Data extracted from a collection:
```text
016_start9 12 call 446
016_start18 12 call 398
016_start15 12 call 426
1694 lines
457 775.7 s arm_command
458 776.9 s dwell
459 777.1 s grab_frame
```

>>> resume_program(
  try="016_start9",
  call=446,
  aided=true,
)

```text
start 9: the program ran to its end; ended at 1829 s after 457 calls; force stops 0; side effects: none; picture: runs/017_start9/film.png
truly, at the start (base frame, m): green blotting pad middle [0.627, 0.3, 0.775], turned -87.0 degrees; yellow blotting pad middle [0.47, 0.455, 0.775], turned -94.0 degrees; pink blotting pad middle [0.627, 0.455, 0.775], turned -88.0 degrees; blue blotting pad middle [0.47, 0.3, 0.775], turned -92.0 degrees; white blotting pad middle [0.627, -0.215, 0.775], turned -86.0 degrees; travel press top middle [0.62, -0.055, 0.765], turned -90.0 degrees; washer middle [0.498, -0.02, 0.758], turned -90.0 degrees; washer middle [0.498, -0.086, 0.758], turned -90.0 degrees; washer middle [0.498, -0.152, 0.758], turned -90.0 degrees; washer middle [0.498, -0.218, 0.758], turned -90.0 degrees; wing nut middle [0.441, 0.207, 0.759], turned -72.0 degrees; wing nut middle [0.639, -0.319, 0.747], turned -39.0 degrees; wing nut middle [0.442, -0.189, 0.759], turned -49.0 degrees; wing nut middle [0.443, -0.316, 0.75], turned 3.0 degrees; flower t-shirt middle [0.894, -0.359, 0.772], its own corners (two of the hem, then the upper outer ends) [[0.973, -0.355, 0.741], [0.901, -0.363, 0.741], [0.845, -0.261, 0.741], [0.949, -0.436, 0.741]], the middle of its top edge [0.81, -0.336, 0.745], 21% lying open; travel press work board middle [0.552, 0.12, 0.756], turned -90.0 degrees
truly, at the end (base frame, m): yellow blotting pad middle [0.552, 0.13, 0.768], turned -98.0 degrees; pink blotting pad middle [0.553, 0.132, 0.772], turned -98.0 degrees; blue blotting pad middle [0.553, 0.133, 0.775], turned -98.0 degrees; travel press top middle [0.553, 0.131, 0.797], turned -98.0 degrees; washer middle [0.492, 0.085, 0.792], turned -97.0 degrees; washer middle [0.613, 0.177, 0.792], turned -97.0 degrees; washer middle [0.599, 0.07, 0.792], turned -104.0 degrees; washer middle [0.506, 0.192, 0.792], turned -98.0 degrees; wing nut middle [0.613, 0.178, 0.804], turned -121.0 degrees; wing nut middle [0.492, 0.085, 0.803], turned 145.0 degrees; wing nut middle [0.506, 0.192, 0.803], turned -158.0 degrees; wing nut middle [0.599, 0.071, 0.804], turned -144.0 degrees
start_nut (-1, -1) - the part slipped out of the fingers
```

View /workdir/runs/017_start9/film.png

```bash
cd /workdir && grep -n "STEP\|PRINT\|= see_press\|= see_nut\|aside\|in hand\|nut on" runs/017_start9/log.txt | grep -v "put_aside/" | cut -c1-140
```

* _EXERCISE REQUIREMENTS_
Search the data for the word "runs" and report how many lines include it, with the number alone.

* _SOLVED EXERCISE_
3